Kampala (ANTARA) - Presiden Uganda Yoweri Museveni telah menandatangani salah satu undang-undang anti LGBTQ paling keras di dunia, termasuk hukuman mati bagi pelaku hubungan homoseksual, sebuah langkah yang dikecam Barat dan berisiko mendatangkan sanksi dari negara-negara pendonor.

Hubungan sesama jenis adalah perbuatan terlarang di Uganda, seperti halnya di lebih dari 30 negara Afrika lainnya, tetapi UU baru itu adalah yang paling tegas.

UU tersebut memberlakukan hukuman mati bagi perilaku yang bisa menularkan penyakit seperti HIV/AIDS melalui hubungan sesama jenis, dan menerapkan hukuman 20 tahun penjara bagi mereka yang mempromosikan hubungan sejenis.

"Presiden Uganda hari ini telah melegalkan homofobia dan transfobia yang disponsori oleh negara," kata Clare Byarugaba, aktivitas HAM Uganda.

"Ini adalah hari yang sangat menyedihkan dan kelam bagi komunitas LGBTQ, rekan-rekan kami dan seluruh Uganda," kata Byarugaba.

Dia dan aktivis lain bertekad untuk melawan UU tersebut, yang telah ditandatangani oleh Museveni di mejanya dengan pena berwarna emas, seperti terlihat pada foto yang disiarkan kantor kepresidenan Uganda.

Pemimpin Uganda berusia 78 tahun itu menyebut homoseksual sebagai perilaku menyimpang dan mendesak anggota parlemen untuk melawan tekanan negara imperialis.

UU anti LGBTQ 2014 yang lebih lunak sempat dicabut oleh pengadilan karena alasan prosedural, setelah pemerintah Barat menangguhkan berbagai bantuan, memberlakukan pembatasan visa dan dan mengurangi kerja sama keamanan.

Uganda menerima bantuan senilai miliaran dolar dari luar negeri setiap tahun, tetapi pemberlakuan UU baru itu bisa membuat Uganda menghadapi sanksi yang lebih berat.

Dampak terbaru dari UU tersebut adalah ditolaknya permohonan visa ke AS bagi Ketua DPR Uganda, Anita Among.
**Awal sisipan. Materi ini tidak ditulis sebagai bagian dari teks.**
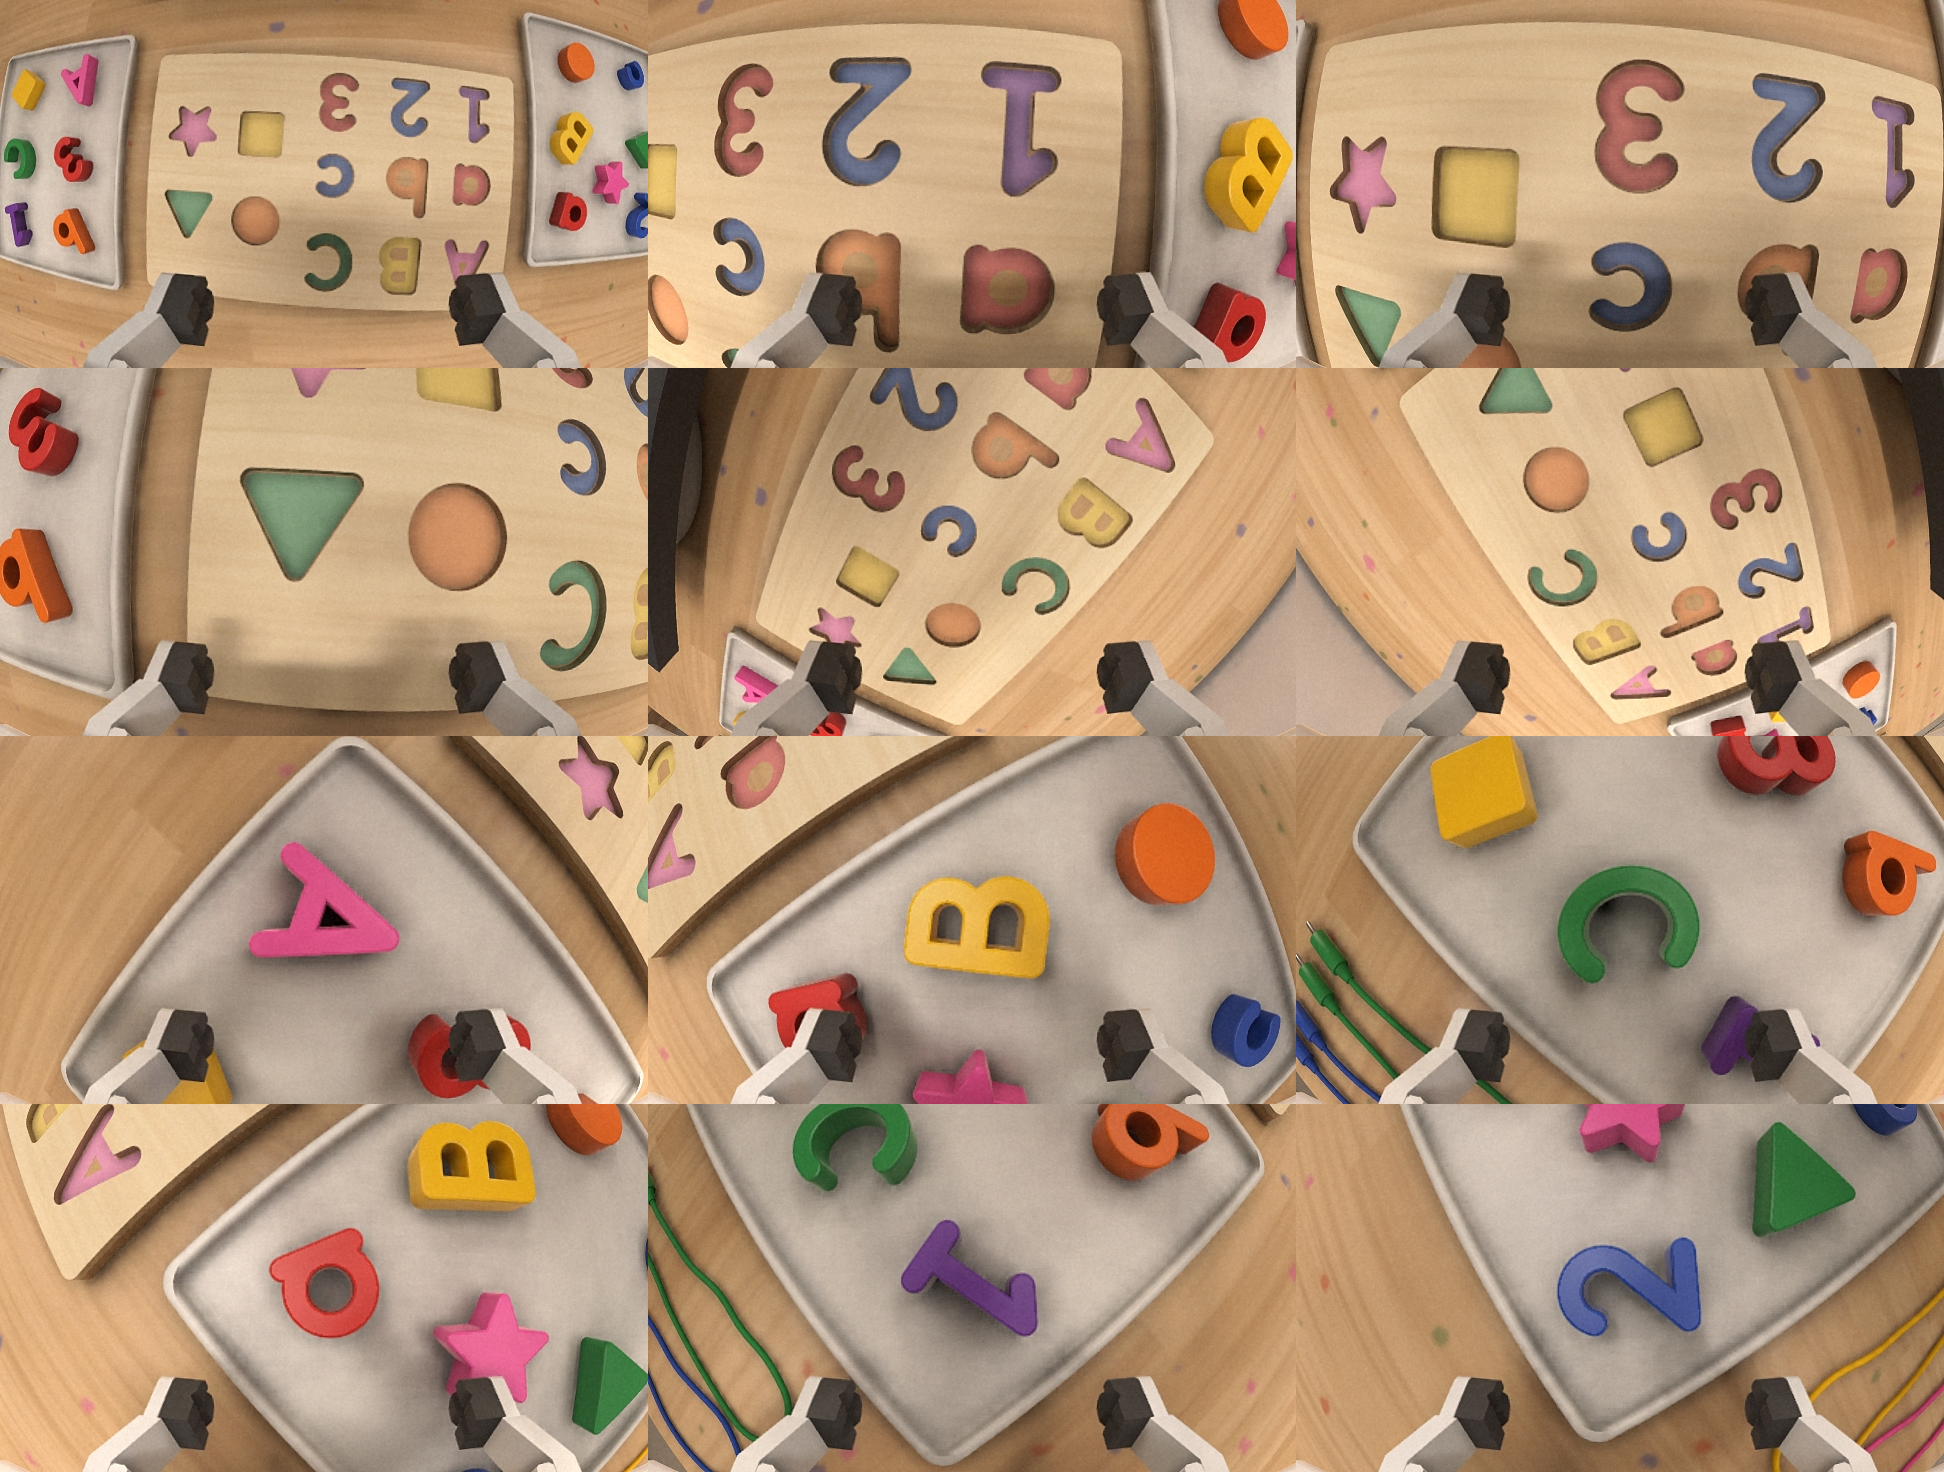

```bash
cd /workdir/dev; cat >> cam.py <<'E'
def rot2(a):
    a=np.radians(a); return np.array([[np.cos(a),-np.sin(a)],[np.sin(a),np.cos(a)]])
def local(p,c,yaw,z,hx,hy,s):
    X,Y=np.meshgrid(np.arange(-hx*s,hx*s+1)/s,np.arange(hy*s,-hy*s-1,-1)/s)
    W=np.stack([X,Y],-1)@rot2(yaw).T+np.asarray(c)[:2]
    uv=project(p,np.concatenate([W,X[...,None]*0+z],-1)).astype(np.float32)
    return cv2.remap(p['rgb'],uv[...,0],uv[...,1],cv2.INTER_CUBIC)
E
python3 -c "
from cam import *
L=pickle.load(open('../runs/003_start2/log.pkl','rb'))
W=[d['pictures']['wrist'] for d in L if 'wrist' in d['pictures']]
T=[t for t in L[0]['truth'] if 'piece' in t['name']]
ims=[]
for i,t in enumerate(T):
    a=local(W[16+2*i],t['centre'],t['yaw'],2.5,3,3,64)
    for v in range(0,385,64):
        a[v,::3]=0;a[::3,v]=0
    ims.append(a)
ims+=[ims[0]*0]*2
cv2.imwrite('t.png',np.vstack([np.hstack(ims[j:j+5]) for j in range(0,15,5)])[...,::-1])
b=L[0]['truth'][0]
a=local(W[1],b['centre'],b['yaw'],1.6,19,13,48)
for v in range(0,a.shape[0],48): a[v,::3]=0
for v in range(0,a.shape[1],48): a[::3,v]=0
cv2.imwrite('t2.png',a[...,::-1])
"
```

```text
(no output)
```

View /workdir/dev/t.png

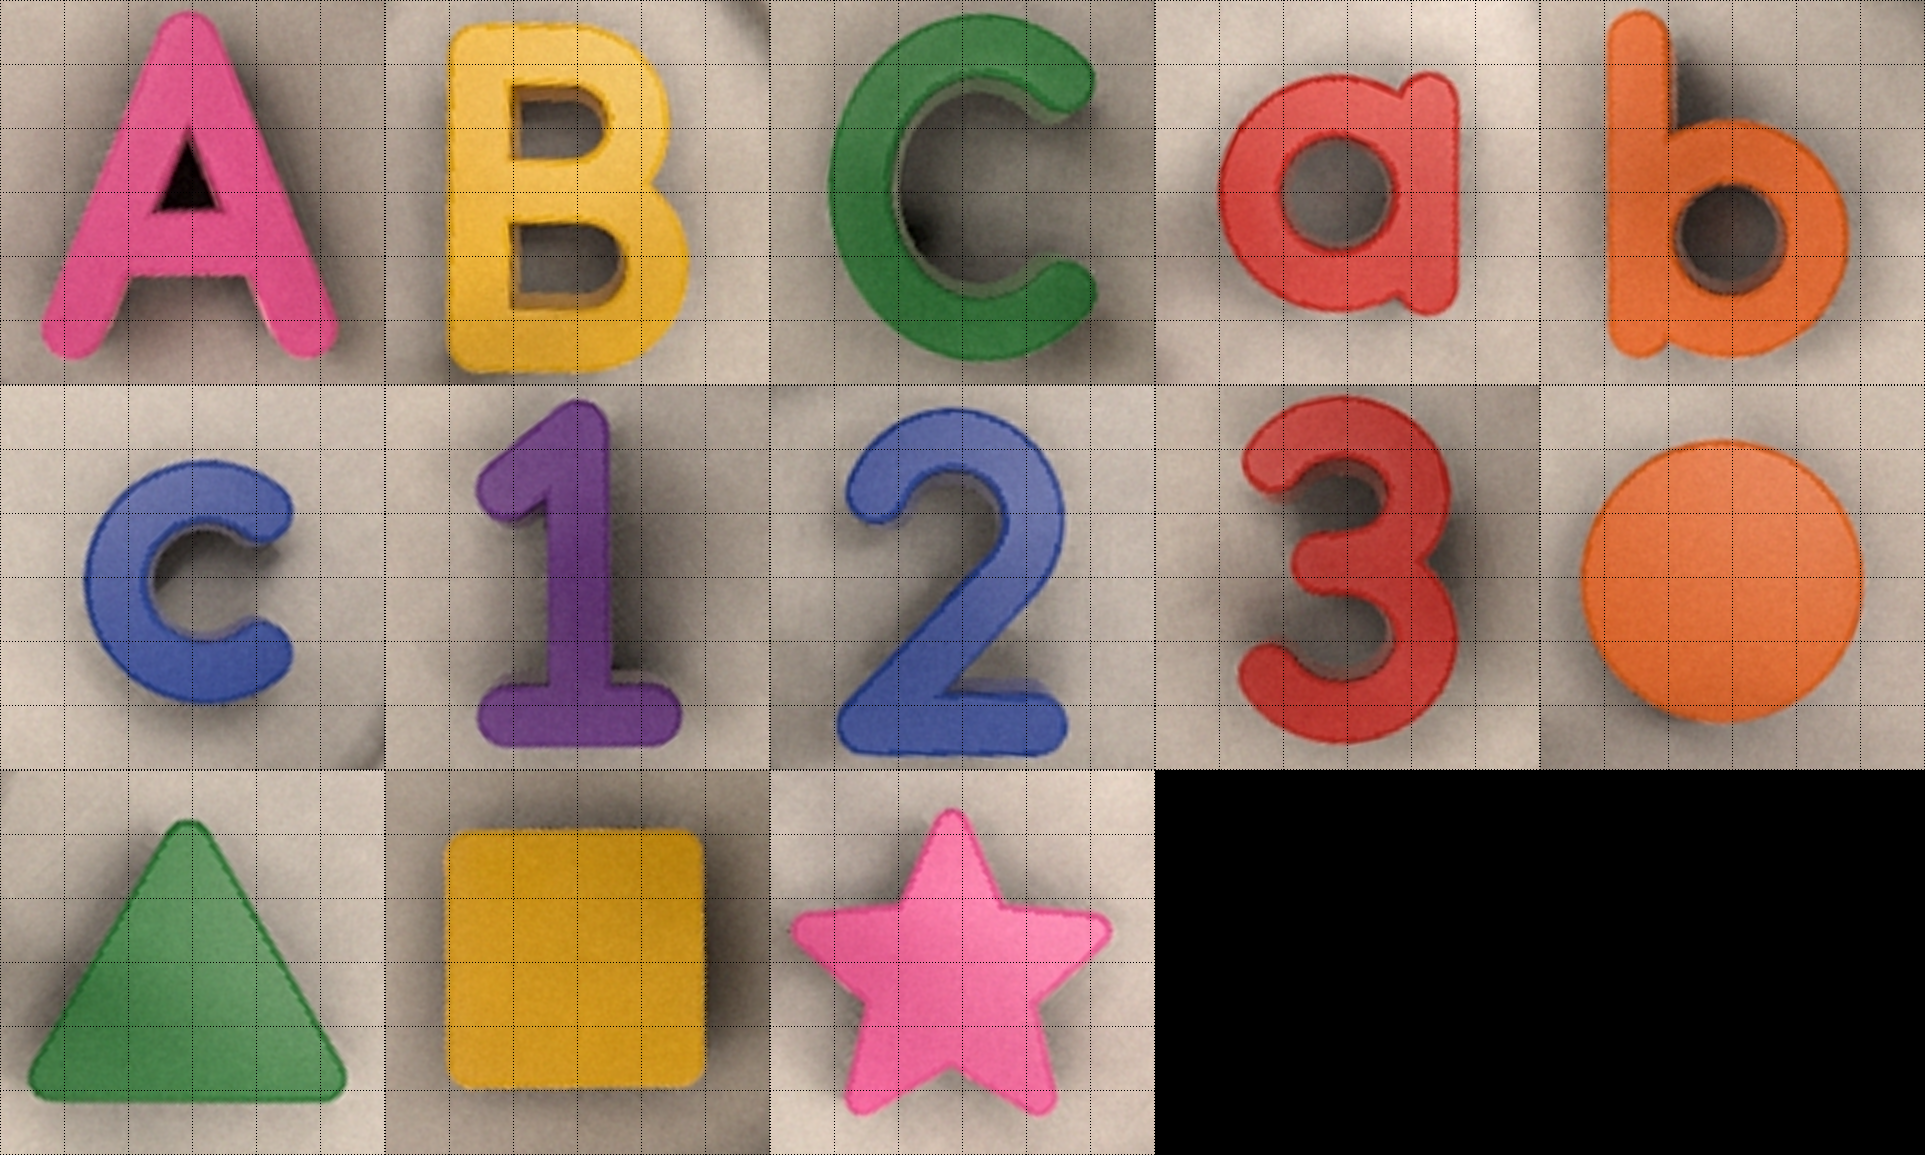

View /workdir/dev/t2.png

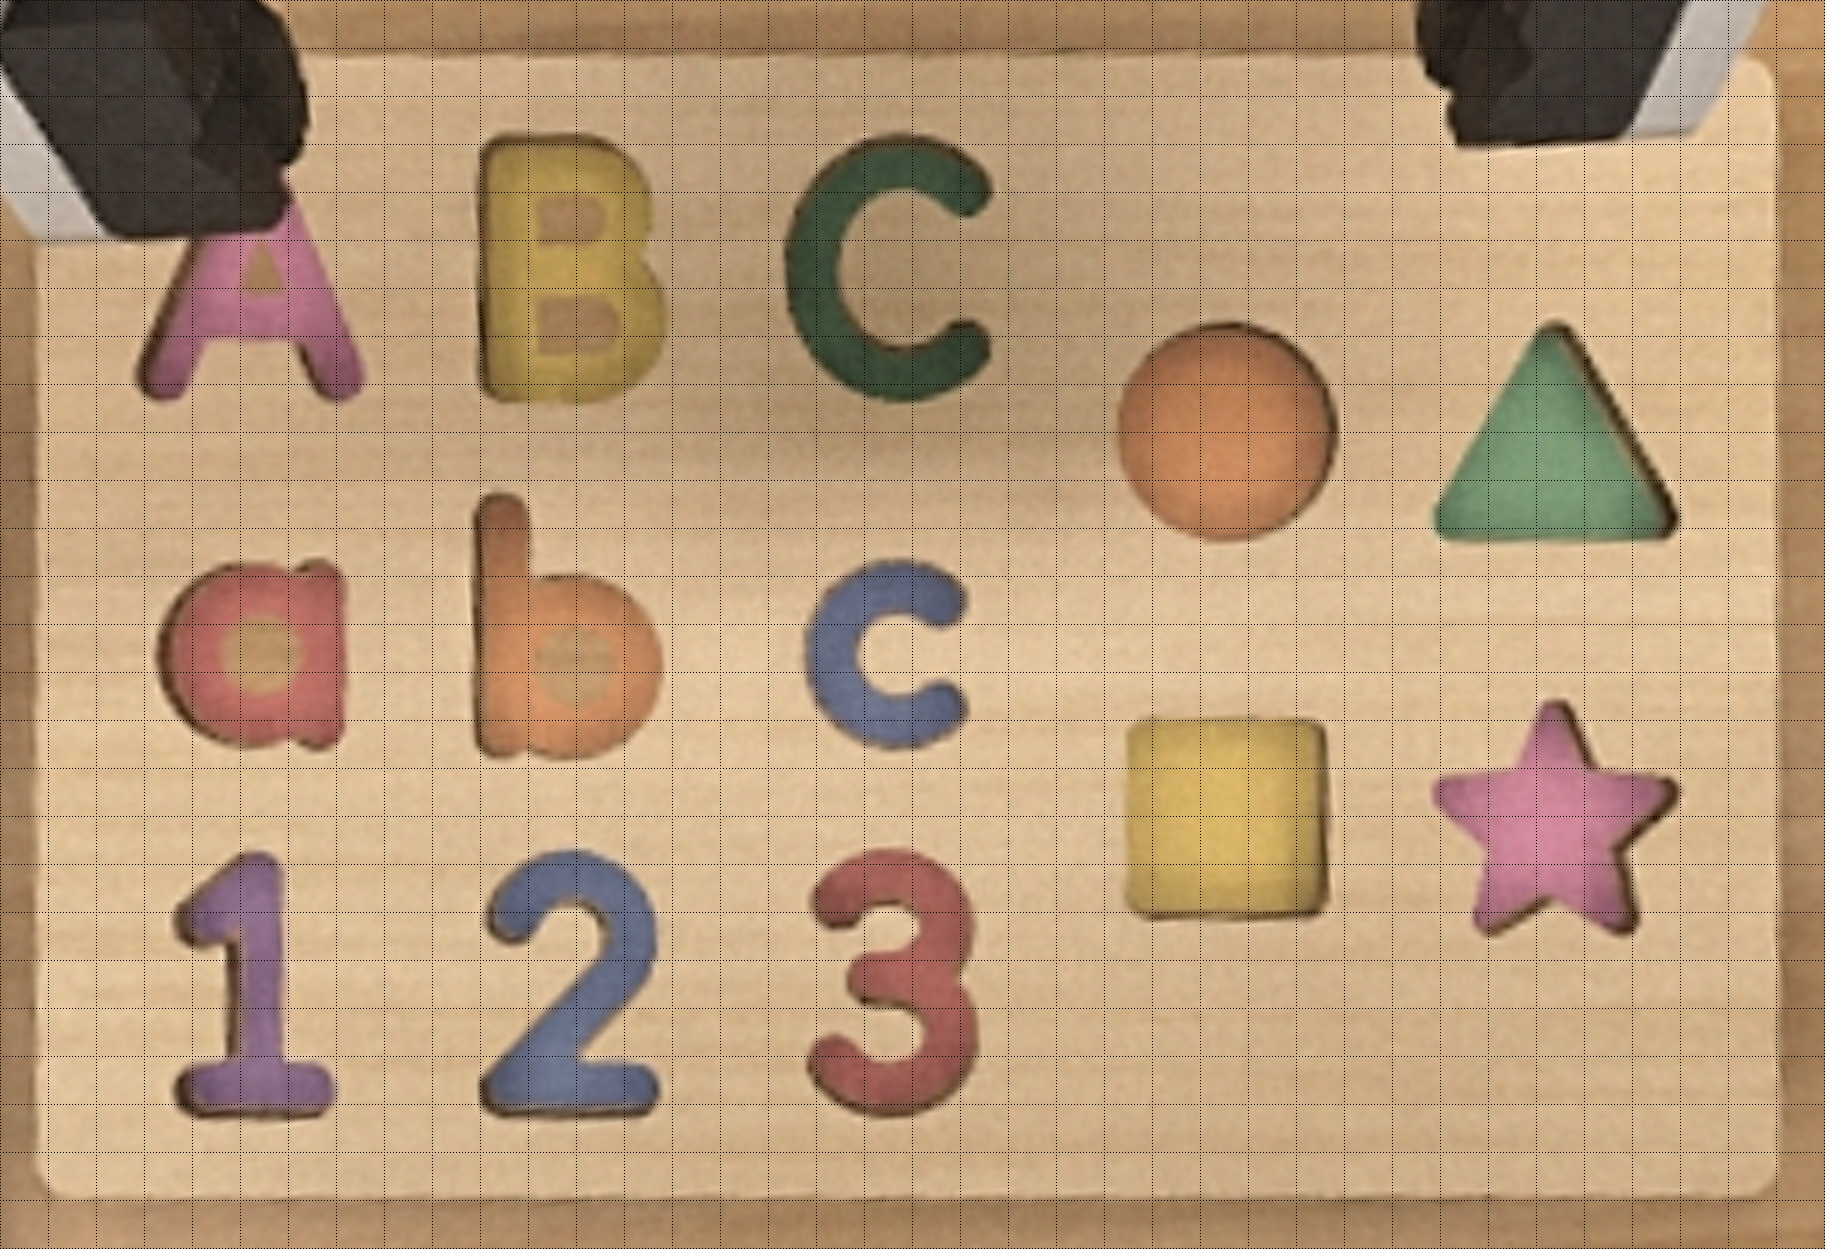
Namun, Among dan Kedutaan Besar AS di Uganda belum berkomentar.

Gedung Putih mengecam rancangan UU tersebut saat pertama kali diajukan pada Maret lalu. Pemerintah AS bulan lalu menyatakan akan meninjau kembali implikasinya terhadap kegiatan PEPFAR, sebuah program HIV/AIDS di Uganda.

Lewat pernyataan bersama pada Senin, PEPFAR, Dana Global Untuk Memerangi AIDS, Tuberkulosis, Malaria serta Program Bersama PBB untuk HIV/AIDS mengatakan UU tersebut membuat program anti HIV di Uganda menjadi kacau balau.

Dominic Arnall, bos Open For Business, yang merupakan koalisi berbagai perusahaan termasuk Google dan Microsoft, menyatakan kekecewaan yang sangat mendalam.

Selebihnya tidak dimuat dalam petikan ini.